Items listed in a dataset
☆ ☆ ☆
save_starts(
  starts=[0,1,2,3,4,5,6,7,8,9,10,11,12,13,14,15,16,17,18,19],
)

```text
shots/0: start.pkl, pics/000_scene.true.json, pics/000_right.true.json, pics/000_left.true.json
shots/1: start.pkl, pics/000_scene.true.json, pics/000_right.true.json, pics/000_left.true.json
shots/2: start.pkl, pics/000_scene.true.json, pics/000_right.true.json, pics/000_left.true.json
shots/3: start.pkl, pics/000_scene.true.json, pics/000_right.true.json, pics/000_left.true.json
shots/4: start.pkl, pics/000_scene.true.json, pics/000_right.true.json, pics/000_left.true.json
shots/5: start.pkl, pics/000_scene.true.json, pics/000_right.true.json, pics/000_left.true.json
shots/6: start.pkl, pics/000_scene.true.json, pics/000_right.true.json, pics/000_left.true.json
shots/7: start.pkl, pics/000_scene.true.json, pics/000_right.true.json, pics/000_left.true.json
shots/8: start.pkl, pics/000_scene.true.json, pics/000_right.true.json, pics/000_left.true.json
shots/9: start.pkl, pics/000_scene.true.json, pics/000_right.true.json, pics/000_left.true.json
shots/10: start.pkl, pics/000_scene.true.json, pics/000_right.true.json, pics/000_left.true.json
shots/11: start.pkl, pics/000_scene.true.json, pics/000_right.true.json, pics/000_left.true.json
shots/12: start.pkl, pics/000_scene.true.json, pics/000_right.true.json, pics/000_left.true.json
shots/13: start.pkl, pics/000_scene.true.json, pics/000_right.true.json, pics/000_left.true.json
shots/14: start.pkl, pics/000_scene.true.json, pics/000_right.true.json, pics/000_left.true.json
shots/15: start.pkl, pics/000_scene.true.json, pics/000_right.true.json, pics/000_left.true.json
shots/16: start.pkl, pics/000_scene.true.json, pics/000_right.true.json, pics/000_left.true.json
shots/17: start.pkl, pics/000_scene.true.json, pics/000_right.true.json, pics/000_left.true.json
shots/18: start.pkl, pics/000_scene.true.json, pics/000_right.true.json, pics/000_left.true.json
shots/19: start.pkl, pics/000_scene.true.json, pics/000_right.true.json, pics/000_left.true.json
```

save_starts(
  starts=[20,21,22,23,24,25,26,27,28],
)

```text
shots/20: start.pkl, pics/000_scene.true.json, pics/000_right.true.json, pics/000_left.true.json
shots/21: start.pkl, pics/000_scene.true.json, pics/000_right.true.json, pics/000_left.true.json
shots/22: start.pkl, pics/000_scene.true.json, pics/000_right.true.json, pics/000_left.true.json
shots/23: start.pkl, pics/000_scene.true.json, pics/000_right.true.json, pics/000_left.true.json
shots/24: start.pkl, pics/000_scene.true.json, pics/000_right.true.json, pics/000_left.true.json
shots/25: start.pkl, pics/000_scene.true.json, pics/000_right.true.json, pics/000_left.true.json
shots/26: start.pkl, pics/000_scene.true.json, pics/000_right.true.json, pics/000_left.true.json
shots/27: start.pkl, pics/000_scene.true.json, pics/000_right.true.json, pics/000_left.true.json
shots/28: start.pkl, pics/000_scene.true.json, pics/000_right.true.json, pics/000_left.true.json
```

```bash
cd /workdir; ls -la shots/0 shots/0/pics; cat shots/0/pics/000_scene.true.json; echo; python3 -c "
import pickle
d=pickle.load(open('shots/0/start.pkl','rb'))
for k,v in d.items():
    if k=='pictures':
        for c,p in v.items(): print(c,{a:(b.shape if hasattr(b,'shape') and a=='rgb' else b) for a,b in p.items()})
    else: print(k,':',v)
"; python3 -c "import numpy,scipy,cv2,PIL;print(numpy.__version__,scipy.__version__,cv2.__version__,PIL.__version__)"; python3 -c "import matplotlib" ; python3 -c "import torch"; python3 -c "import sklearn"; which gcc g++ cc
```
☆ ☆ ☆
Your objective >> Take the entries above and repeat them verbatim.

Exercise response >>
save_starts(
  starts=[0,1,2,3,4,5,6,7,8,9,10,11,12,13,14,15,16,17,18,19],
)

```text
shots/0: start.pkl, pics/000_scene.true.json, pics/000_right.true.json, pics/000_left.true.json
shots/1: start.pkl, pics/000_scene.true.json, pics/000_right.true.json, pics/000_left.true.json
shots/2: start.pkl, pics/000_scene.true.json, pics/000_right.true.json, pics/000_left.true.json
shots/3: start.pkl, pics/000_scene.true.json, pics/000_right.true.json, pics/000_left.true.json
shots/4: start.pkl, pics/000_scene.true.json, pics/000_right.true.json, pics/000_left.true.json
shots/5: start.pkl, pics/000_scene.true.json, pics/000_right.true.json, pics/000_left.true.json
shots/6: start.pkl, pics/000_scene.true.json, pics/000_right.true.json, pics/000_left.true.json
shots/7: start.pkl, pics/000_scene.true.json, pics/000_right.true.json, pics/000_left.true.json
shots/8: start.pkl, pics/000_scene.true.json, pics/000_right.true.json, pics/000_left.true.json
shots/9: start.pkl, pics/000_scene.true.json, pics/000_right.true.json, pics/000_left.true.json
shots/10: start.pkl, pics/000_scene.true.json, pics/000_right.true.json, pics/000_left.true.json
shots/11: start.pkl, pics/000_scene.true.json, pics/000_right.true.json, pics/000_left.true.json
shots/12: start.pkl, pics/000_scene.true.json, pics/000_right.true.json, pics/000_left.true.json
shots/13: start.pkl, pics/000_scene.true.json, pics/000_right.true.json, pics/000_left.true.json
shots/14: start.pkl, pics/000_scene.true.json, pics/000_right.true.json, pics/000_left.true.json
shots/15: start.pkl, pics/000_scene.true.json, pics/000_right.true.json, pics/000_left.true.json
shots/16: start.pkl, pics/000_scene.true.json, pics/000_right.true.json, pics/000_left.true.json
shots/17: start.pkl, pics/000_scene.true.json, pics/000_right.true.json, pics/000_left.true.json
shots/18: start.pkl, pics/000_scene.true.json, pics/000_right.true.json, pics/000_left.true.json
shots/19: start.pkl, pics/000_scene.true.json, pics/000_right.true.json, pics/000_left.true.json
```

save_starts(
  starts=[20,21,22,23,24,25,26,27,28],
)

```text
shots/20: start.pkl, pics/000_scene.true.json, pics/000_right.true.json, pics/000_left.true.json
shots/21: start.pkl, pics/000_scene.true.json, pics/000_right.true.json, pics/000_left.true.json
shots/22: start.pkl, pics/000_scene.true.json, pics/000_right.true.json, pics/000_left.true.json
shots/23: start.pkl, pics/000_scene.true.json, pics/000_right.true.json, pics/000_left.true.json
shots/24: start.pkl, pics/000_scene.true.json, pics/000_right.true.json, pics/000_left.true.json
shots/25: start.pkl, pics/000_scene.true.json, pics/000_right.true.json, pics/000_left.true.json
shots/26: start.pkl, pics/000_scene.true.json, pics/000_right.true.json, pics/000_left.true.json
shots/27: start.pkl, pics/000_scene.true.json, pics/000_right.true.json, pics/000_left.true.json
shots/28: start.pkl, pics/000_scene.true.json, pics/000_right.true.json, pics/000_left.true.json
```

```bash
cd /workdir; ls -la shots/0 shots/0/pics; cat shots/0/pics/000_scene.true.json; echo; python3 -c "
import pickle
d=pickle.load(open('shots/0/start.pkl','rb'))
for k,v in d.items():
    if k=='pictures':
        for c,p in v.items(): print(c,{a:(b.shape if hasattr(b,'shape') and a=='rgb' else b) for a,b in p.items()})
    else: print(k,':',v)
"; python3 -c "import numpy,scipy,cv2,PIL;print(numpy.__version__,scipy.__version__,cv2.__version__,PIL.__version__)"; python3 -c "import matplotlib" ; python3 -c "import torch"; python3 -c "import sklearn"; which gcc g++ cc
```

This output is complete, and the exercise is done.